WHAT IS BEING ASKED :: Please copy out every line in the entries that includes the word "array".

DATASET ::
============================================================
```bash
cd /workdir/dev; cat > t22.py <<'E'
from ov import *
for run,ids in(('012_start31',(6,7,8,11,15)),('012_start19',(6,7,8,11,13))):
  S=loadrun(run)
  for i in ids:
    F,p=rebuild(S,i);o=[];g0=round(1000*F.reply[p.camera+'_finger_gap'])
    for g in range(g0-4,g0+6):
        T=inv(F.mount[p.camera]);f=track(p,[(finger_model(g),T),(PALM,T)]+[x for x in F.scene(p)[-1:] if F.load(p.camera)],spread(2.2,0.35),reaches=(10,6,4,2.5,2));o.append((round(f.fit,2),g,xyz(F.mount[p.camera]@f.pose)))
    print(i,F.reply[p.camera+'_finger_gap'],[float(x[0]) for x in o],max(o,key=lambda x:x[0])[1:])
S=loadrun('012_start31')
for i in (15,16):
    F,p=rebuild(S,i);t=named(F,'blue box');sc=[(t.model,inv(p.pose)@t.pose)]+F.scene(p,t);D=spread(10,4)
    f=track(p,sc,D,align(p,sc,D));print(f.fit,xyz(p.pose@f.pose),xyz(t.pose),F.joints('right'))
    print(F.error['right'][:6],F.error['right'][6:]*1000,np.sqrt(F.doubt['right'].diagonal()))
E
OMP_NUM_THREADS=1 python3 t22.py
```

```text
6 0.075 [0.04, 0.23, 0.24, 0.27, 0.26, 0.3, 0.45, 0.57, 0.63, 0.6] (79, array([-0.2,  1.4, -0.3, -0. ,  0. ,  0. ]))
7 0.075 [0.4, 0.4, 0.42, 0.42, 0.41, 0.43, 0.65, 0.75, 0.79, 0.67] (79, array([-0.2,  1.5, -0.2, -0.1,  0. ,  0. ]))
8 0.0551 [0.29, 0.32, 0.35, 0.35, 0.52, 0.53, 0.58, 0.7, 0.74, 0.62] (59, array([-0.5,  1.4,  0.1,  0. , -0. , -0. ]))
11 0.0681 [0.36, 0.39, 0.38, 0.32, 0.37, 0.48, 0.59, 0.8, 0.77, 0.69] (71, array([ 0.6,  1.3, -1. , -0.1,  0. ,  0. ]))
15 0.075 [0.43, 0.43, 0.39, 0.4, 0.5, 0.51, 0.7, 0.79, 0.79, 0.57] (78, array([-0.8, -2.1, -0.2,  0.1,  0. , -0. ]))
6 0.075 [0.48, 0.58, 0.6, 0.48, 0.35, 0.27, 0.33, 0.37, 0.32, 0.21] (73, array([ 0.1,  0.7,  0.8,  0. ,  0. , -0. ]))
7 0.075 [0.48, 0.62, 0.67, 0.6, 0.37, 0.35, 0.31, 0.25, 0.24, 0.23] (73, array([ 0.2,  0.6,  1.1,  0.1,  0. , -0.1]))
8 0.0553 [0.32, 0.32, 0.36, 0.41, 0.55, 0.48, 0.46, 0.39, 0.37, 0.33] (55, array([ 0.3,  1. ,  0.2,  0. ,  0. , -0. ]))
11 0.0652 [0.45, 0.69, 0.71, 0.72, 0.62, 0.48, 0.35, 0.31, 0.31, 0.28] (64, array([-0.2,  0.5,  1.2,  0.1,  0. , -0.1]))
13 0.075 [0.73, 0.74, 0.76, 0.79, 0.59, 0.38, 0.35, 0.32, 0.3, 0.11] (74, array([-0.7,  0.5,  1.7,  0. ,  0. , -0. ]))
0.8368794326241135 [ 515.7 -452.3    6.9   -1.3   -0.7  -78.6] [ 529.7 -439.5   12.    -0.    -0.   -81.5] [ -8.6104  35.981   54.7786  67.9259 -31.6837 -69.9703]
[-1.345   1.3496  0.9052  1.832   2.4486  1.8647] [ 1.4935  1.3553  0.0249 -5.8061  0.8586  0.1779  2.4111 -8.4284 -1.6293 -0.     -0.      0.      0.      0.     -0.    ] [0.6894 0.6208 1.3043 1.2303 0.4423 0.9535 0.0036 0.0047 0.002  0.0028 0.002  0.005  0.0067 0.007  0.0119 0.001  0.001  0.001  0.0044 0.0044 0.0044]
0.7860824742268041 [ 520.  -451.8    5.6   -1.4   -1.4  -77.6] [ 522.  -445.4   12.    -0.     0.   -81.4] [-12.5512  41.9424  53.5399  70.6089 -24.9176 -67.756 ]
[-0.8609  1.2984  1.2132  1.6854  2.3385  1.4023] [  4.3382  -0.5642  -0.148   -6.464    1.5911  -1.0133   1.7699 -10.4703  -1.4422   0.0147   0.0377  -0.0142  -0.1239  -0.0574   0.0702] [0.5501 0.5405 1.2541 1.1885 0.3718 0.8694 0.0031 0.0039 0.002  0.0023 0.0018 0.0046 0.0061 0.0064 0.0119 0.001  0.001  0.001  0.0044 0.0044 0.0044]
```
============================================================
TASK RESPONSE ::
6 0.075 [0.04, 0.23, 0.24, 0.27, 0.26, 0.3, 0.45, 0.57, 0.63, 0.6] (79, array([-0.2,  1.4, -0.3, -0. ,  0. ,  0. ]))
7 0.075 [0.4, 0.4, 0.42, 0.42, 0.41, 0.43, 0.65, 0.75, 0.79, 0.67] (79, array([-0.2,  1.5, -0.2, -0.1,  0. ,  0. ]))
8 0.0551 [0.29, 0.32, 0.35, 0.35, 0.52, 0.53, 0.58, 0.7, 0.74, 0.62] (59, array([-0.5,  1.4,  0.1,  0. , -0. , -0. ]))
11 0.0681 [0.36, 0.39, 0.38, 0.32, 0.37, 0.48, 0.59, 0.8, 0.77, 0.69] (71, array([ 0.6,  1.3, -1. , -0.1,  0. ,  0. ]))
15 0.075 [0.43, 0.43, 0.39, 0.4, 0.5, 0.51, 0.7, 0.79, 0.79, 0.57] (78, array([-0.8, -2.1, -0.2,  0.1,  0. , -0. ]))
6 0.075 [0.48, 0.58, 0.6, 0.48, 0.35, 0.27, 0.33, 0.37, 0.32, 0.21] (73, array([ 0.1,  0.7,  0.8,  0. ,  0. , -0. ]))
7 0.075 [0.48, 0.62, 0.67, 0.6, 0.37, 0.35, 0.31, 0.25, 0.24, 0.23] (73, array([ 0.2,  0.6,  1.1,  0.1,  0. , -0.1]))
8 0.0553 [0.32, 0.32, 0.36, 0.41, 0.55, 0.48, 0.46, 0.39, 0.37, 0.33] (55, array([ 0.3,  1. ,  0.2,  0. ,  0. , -0. ]))
11 0.0652 [0.45, 0.69, 0.71, 0.72, 0.62, 0.48, 0.35, 0.31, 0.31, 0.28] (64, array([-0.2,  0.5,  1.2,  0.1,  0. , -0.1]))
13 0.075 [0.73, 0.74, 0.76, 0.79, 0.59, 0.38, 0.35, 0.32, 0.3, 0.11] (74, array([-0.7,  0.5,  1.7,  0. ,  0. , -0. ]))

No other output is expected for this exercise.